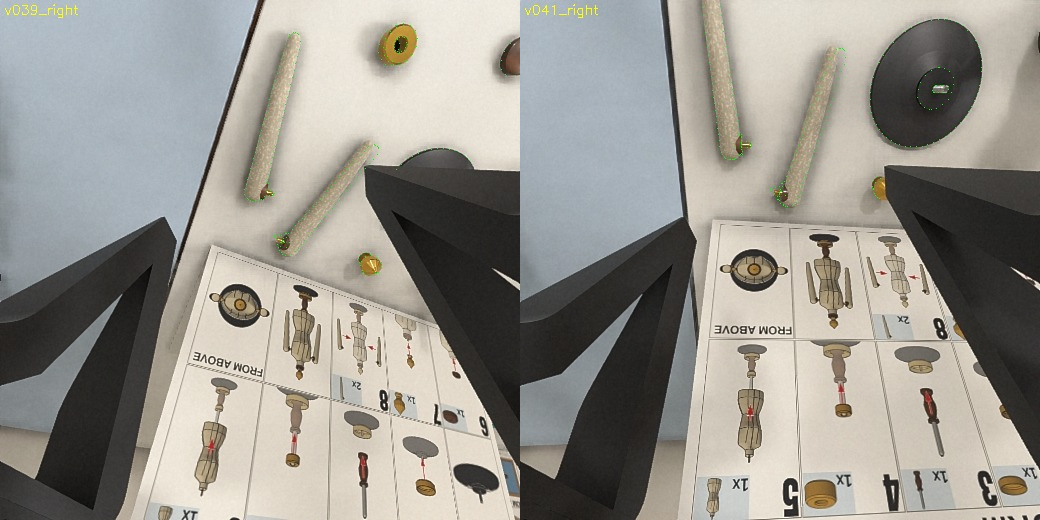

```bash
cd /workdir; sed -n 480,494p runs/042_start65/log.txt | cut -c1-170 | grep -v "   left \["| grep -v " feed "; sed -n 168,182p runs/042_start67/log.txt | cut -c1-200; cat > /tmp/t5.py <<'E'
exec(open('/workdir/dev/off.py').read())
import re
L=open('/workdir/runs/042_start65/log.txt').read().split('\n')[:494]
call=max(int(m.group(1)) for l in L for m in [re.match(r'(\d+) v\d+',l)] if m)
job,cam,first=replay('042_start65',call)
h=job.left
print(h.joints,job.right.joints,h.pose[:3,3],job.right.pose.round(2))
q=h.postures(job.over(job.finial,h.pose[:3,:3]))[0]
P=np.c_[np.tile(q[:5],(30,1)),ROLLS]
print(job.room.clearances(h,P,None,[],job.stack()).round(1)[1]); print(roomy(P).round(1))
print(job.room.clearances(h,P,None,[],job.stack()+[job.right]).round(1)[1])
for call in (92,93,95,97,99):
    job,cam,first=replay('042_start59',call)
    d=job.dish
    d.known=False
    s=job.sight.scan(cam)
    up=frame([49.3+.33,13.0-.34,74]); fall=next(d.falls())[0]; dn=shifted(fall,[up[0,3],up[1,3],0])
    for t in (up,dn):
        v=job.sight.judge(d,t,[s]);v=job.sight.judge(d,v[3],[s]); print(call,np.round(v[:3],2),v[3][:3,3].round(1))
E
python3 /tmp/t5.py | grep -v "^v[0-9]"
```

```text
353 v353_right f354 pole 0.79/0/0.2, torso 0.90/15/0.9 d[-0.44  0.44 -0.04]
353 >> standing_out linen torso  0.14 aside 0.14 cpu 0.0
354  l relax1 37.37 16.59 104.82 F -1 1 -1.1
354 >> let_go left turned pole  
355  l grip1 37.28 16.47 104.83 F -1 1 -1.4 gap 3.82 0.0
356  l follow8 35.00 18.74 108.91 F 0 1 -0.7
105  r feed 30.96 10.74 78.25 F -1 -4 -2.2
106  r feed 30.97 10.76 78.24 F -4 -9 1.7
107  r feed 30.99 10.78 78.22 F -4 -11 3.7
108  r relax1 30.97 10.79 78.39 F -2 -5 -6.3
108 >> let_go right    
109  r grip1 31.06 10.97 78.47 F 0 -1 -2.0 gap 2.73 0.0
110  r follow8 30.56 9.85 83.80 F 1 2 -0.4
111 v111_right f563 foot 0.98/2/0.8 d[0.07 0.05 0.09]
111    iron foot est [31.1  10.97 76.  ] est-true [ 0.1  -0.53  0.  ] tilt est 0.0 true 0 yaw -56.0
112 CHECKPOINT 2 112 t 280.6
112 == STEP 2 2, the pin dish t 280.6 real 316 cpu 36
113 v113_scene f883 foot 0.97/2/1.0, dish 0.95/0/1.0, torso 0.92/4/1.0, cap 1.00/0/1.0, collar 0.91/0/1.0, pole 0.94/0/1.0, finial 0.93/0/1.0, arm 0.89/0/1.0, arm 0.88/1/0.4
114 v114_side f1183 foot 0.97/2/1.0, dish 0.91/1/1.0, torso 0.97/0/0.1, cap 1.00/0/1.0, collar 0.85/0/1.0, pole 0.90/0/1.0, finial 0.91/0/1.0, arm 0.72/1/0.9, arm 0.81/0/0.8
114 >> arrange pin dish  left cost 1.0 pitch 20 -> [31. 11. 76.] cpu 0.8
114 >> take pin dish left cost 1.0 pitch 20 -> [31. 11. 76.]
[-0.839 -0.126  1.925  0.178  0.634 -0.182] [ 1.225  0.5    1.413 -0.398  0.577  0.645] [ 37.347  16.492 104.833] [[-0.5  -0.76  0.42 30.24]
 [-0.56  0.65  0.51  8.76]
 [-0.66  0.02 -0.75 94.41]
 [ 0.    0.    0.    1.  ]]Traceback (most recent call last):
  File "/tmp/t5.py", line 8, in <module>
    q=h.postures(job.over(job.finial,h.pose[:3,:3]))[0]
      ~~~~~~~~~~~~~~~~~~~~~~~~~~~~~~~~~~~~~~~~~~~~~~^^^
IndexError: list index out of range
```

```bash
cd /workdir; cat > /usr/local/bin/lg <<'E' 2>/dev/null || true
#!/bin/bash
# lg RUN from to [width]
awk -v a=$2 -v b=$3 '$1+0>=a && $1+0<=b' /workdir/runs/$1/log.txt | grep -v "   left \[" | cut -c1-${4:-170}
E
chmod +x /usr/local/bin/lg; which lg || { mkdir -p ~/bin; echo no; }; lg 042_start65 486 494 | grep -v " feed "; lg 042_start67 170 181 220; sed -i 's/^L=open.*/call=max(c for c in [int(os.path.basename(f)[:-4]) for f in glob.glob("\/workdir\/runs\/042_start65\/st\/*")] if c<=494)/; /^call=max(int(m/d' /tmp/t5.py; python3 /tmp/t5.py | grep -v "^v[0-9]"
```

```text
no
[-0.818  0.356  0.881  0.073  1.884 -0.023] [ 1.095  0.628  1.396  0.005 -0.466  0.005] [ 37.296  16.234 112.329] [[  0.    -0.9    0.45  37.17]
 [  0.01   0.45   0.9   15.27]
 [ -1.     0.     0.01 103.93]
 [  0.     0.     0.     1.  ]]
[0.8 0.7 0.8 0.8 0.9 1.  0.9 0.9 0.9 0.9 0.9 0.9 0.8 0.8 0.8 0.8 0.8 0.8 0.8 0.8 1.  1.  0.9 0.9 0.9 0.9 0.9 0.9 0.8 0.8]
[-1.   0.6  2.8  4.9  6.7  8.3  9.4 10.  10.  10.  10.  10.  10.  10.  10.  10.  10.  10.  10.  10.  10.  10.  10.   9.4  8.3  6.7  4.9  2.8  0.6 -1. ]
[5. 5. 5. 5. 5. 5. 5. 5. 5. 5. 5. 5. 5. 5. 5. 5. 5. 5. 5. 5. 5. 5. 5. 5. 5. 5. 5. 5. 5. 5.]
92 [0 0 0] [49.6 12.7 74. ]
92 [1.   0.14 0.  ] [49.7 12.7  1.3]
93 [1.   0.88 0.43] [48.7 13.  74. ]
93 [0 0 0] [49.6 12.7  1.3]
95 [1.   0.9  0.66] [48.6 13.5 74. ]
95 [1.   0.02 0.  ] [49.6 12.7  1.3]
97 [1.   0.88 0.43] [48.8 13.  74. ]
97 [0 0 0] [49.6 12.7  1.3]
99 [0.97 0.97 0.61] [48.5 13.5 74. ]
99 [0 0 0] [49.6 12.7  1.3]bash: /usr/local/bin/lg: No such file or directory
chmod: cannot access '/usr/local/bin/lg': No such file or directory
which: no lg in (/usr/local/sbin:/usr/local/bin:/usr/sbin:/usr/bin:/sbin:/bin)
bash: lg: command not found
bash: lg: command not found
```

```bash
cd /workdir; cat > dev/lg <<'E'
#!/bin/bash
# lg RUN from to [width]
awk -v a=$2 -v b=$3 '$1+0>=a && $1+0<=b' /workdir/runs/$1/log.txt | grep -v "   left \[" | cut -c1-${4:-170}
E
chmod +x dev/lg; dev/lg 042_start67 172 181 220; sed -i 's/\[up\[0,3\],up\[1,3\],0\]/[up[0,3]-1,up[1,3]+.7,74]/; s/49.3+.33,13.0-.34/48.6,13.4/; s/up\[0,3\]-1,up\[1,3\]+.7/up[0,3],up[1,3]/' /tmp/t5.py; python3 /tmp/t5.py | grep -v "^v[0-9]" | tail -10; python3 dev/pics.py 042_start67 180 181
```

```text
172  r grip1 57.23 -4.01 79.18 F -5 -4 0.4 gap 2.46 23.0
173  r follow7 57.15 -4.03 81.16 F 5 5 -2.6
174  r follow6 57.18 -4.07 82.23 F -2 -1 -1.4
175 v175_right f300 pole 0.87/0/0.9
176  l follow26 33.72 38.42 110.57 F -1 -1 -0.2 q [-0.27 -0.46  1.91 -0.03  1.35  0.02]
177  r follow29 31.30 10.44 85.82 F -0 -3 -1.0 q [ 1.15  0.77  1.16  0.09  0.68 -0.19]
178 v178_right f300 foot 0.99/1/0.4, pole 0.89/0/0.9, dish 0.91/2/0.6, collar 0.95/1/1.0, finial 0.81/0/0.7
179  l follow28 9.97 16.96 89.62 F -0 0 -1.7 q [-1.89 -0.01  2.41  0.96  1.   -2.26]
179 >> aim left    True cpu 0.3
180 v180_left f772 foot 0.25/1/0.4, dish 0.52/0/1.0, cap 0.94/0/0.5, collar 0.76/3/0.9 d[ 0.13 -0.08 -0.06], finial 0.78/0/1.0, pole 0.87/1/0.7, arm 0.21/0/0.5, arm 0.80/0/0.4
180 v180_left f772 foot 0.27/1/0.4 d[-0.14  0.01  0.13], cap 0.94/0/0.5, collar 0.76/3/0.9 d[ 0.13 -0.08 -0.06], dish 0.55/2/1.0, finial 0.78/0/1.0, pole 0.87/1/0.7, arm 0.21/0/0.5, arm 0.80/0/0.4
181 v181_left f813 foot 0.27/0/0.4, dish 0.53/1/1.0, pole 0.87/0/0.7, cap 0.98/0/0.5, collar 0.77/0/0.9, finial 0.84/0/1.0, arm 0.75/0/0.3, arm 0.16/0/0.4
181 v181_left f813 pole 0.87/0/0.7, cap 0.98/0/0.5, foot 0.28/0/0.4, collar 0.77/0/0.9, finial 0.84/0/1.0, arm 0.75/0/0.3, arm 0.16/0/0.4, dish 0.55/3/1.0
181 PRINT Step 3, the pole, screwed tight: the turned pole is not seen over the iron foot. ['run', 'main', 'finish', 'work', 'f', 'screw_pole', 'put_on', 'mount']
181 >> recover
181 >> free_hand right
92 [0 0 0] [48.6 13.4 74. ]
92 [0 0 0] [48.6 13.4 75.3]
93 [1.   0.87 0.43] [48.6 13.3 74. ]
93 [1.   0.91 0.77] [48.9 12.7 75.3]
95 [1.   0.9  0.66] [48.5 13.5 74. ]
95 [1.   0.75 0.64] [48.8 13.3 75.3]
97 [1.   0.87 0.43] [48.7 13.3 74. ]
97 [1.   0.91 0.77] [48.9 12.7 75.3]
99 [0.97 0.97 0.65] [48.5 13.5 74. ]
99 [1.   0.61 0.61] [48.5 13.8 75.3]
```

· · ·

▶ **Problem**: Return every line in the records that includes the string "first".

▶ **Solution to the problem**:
job,cam,first=replay('042_start65',call)
    job,cam,first=replay('042_start59',call)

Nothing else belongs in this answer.